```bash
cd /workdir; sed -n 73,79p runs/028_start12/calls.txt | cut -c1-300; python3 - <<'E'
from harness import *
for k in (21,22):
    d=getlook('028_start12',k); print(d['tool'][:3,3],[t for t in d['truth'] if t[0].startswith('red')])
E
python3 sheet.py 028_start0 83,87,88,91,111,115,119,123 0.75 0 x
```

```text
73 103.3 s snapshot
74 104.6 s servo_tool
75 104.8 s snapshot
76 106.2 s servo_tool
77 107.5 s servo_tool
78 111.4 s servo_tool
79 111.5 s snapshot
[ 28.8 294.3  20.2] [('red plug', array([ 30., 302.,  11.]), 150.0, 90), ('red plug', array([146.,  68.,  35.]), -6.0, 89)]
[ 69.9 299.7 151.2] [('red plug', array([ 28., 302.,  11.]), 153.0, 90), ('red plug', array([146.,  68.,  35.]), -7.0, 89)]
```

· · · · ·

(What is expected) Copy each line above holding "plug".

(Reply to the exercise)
[ 28.8 294.3  20.2] [('red plug', array([ 30., 302.,  11.]), 150.0, 90), ('red plug', array([146.,  68.,  35.]), -6.0, 89)]
[ 69.9 299.7 151.2] [('red plug', array([ 28., 302.,  11.]), 153.0, 90), ('red plug', array([146.,  68.,  35.]), -7.0, 89)]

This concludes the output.